The Signing of the American Constitution

by Albert Herter

Constitutional Convention
Signing of the Constitution, Albert Herter (1915) Wisconsin State Historical Society

Artist’s Biography

Albert Herter was born in New York in 1871 and died in 1950. He and his wife are well known for their woven tapestries of Manhattan. Their son, Christian Herter, was Secretary of State in the Eisenhower Administration. Four of Herter’s painted murals hang in the Supreme Court Room of the Wisconsin State Capitol in Madison, Wisconsin. The mural on the north wall shows the signing of the Magna Carta (with son Christian holding on to the collar of the dog in the foreground); the mural on the west wall replicates Augustus listening to the pleas under Roman law; and the mural on the south wall portrays the trial of Chief Oshkosh. We are particularly interested in the fourth mural, which is actually the first mural one sees after making an entrance to the Supreme Court Room. This is Herter’s rendition of the signing of the Constitution at the Constitutional Convention in Philadelphia on September 17, 1787. The painting hangs above the place where the seven members of the Wisconsin Supreme Court sit to hand down their decisions.

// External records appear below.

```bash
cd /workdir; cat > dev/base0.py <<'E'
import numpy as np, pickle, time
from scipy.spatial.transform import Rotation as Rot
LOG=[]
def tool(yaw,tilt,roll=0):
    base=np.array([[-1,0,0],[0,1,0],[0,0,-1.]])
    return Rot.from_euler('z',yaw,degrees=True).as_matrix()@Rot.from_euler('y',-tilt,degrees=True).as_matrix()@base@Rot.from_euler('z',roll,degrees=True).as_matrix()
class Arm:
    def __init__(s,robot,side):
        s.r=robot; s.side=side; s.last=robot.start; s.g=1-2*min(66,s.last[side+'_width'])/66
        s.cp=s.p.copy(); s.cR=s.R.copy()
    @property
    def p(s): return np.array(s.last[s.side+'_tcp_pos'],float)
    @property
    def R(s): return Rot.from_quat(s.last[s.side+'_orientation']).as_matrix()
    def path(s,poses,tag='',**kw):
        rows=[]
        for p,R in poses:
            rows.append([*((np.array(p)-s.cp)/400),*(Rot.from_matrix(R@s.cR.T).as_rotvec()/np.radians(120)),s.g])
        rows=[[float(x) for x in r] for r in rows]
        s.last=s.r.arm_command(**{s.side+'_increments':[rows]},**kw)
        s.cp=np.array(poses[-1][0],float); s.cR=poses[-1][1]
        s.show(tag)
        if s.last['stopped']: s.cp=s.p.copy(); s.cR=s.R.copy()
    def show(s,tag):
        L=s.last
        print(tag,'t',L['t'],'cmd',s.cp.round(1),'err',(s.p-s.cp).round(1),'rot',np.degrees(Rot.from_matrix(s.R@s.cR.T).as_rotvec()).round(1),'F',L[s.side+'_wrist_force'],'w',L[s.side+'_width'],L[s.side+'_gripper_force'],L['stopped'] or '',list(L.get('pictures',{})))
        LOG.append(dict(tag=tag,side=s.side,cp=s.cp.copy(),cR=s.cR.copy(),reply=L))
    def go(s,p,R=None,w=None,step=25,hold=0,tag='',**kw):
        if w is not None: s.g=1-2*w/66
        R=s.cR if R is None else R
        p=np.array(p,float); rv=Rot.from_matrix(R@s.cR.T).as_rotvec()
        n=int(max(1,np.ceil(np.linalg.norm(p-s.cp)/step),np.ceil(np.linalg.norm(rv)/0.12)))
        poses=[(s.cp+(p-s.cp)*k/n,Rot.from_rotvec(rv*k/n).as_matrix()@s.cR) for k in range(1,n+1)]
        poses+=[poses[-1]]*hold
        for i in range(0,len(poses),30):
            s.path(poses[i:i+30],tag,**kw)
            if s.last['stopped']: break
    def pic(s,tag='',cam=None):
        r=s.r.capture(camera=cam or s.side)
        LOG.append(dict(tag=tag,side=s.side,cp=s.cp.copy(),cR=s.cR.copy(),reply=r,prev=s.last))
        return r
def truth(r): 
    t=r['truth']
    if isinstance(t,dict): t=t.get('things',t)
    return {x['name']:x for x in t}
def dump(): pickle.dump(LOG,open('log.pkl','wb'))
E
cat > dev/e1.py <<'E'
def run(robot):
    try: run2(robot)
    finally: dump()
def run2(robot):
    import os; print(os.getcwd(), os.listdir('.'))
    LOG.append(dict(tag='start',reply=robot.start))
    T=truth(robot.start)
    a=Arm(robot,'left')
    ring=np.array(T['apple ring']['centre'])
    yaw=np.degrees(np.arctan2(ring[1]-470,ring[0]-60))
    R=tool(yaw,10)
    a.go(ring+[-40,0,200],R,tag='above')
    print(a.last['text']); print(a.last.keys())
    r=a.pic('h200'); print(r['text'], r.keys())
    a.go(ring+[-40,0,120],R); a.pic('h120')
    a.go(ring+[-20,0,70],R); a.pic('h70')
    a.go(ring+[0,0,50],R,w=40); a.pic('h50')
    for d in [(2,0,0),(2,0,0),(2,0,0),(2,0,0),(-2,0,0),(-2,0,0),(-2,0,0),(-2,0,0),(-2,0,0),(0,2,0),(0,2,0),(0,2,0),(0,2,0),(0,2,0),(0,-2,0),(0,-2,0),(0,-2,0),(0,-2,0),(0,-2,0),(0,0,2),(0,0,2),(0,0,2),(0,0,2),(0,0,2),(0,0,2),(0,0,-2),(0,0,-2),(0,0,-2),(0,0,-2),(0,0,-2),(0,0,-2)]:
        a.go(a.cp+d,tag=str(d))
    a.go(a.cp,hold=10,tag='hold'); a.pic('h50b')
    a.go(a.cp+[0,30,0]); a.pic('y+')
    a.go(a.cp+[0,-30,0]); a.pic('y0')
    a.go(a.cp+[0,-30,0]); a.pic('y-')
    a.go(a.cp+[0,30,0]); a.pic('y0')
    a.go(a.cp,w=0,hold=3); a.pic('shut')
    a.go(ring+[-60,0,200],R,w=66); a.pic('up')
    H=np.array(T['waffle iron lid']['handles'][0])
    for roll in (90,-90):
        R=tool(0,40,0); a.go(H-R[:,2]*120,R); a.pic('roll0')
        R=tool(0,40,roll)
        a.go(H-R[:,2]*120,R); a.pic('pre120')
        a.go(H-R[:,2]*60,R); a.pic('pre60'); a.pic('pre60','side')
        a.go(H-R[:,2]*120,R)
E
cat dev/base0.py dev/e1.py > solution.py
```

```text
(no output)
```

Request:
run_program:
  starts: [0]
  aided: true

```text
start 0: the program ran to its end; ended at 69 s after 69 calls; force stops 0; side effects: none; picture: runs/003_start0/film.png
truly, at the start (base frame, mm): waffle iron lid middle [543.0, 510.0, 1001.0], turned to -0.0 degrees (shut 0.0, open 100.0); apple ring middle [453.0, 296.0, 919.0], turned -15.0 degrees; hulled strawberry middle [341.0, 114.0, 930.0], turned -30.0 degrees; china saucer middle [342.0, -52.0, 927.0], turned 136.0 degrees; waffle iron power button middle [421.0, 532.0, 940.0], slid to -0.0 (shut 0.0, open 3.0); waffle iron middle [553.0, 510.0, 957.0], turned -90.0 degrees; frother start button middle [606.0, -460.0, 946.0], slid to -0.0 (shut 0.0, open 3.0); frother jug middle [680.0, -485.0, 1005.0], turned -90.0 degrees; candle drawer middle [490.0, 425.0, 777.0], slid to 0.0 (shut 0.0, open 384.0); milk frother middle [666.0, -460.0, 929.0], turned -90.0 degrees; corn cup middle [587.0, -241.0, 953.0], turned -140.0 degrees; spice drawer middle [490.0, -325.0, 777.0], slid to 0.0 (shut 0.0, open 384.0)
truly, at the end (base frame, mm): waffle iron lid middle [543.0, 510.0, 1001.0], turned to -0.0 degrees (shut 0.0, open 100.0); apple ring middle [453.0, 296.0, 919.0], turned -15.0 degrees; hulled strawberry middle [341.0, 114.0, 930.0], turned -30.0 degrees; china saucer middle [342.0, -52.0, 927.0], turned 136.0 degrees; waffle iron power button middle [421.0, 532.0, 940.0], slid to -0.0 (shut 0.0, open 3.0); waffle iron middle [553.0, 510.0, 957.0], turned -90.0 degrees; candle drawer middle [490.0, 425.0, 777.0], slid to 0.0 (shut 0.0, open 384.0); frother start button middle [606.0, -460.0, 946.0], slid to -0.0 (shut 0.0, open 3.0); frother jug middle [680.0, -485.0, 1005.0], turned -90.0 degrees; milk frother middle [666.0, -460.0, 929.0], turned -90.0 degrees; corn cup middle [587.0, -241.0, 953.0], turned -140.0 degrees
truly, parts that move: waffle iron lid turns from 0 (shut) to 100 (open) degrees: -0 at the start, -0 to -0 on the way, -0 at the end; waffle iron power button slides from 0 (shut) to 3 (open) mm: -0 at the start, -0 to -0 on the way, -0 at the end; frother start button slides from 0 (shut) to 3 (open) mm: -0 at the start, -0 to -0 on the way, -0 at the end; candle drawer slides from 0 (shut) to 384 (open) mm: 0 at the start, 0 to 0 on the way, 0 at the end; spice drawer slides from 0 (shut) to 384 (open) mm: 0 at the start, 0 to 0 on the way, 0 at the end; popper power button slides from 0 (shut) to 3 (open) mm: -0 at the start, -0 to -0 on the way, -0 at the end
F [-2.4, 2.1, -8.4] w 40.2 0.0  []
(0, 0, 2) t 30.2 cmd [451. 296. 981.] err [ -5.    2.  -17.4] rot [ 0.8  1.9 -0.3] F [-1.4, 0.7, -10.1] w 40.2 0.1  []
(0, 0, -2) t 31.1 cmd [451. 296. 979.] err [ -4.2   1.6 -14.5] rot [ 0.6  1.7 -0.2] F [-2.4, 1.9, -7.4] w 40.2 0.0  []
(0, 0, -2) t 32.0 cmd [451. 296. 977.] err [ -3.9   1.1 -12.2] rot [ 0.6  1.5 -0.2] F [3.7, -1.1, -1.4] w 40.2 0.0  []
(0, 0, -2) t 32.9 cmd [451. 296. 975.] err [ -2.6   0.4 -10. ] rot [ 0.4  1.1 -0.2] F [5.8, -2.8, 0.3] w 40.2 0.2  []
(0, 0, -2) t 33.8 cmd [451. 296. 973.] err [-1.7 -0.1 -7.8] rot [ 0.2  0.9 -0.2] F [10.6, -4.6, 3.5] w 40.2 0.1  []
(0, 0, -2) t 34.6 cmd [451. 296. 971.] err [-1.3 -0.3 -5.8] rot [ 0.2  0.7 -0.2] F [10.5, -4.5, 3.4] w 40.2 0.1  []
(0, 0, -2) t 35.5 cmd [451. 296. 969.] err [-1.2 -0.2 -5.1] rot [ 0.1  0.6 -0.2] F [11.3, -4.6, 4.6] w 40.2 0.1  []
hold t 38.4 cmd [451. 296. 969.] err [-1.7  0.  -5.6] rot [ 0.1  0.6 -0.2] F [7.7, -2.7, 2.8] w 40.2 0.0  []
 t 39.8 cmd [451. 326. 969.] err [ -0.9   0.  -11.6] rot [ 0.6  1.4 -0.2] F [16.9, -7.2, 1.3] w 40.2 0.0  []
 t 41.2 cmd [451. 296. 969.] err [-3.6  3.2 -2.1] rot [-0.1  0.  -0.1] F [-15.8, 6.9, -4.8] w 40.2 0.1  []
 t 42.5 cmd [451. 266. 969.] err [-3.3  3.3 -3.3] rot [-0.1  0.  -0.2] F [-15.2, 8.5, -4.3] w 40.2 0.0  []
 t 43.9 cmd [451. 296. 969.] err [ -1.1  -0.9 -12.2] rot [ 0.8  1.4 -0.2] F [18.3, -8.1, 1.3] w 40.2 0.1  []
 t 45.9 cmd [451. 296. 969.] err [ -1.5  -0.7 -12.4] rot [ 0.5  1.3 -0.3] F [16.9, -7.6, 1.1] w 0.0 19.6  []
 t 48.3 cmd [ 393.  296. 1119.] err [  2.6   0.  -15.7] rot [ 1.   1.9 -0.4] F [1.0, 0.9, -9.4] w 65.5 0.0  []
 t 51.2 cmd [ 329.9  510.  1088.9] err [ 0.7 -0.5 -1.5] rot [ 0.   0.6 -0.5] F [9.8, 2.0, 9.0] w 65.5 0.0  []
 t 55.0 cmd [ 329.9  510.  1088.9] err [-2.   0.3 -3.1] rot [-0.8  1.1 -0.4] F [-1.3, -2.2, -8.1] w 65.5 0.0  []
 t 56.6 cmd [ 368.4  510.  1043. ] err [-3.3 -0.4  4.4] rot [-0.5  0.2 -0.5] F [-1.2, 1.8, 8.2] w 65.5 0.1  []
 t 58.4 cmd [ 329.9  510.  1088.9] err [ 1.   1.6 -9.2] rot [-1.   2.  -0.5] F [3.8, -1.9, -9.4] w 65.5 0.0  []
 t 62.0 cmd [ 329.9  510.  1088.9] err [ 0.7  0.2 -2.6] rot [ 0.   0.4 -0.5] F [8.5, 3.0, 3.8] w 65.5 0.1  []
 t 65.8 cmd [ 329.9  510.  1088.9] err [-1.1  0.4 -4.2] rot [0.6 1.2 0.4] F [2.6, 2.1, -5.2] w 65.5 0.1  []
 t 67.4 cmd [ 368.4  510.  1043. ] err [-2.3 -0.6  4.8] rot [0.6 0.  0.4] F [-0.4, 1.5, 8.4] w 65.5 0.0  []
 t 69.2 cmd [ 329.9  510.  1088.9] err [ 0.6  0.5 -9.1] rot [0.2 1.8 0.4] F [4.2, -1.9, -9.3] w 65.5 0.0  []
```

The Painting & The Delegates

In contrast to the earlier paintings by Stearns and Rossiter, and to the later paintings by Christy and Glanzman, Herter’s depiction shows only 19 of the 39 delegates who signed the Constitution. There are nine to the left of Washington, seated in the “rising sun” chair, and nine to the right of the General. Of these 19 signers, it is virtually impossible to identify six, because they stand with their backs to the viewer, or at angles that obscure their facial profiles. The viewer’s gaze lingers on those delegates whose faces or attitudes are most easily read. Of these, only five delegates are clearly identifiable:

  1. George Washington in the rising sun chair.
  2. Benjamin Franklin on Washington’s right and in the front left of the painting, talking with two other delegates.
  3. James Wilson, sitting at a desk to the left of Washington and below shadowy portraits, perhaps of the Framers, hung on the wall.
  4. James Madison, with coat on arm, situated to the left of Washington and in the right foreground of the painting.
  5. A delegate who looks like Alexander Hamilton, in conversation with James Madison.

Is that Thomas Jefferson to Washington’s left talking with an unidentifiable delegate? Jefferson, of course, was not present at the convention; he was then serving as Ambassador to France.

Note that while this depiction of the Convention places Washington at the center of the action, it does not elevate Washington above the other signers.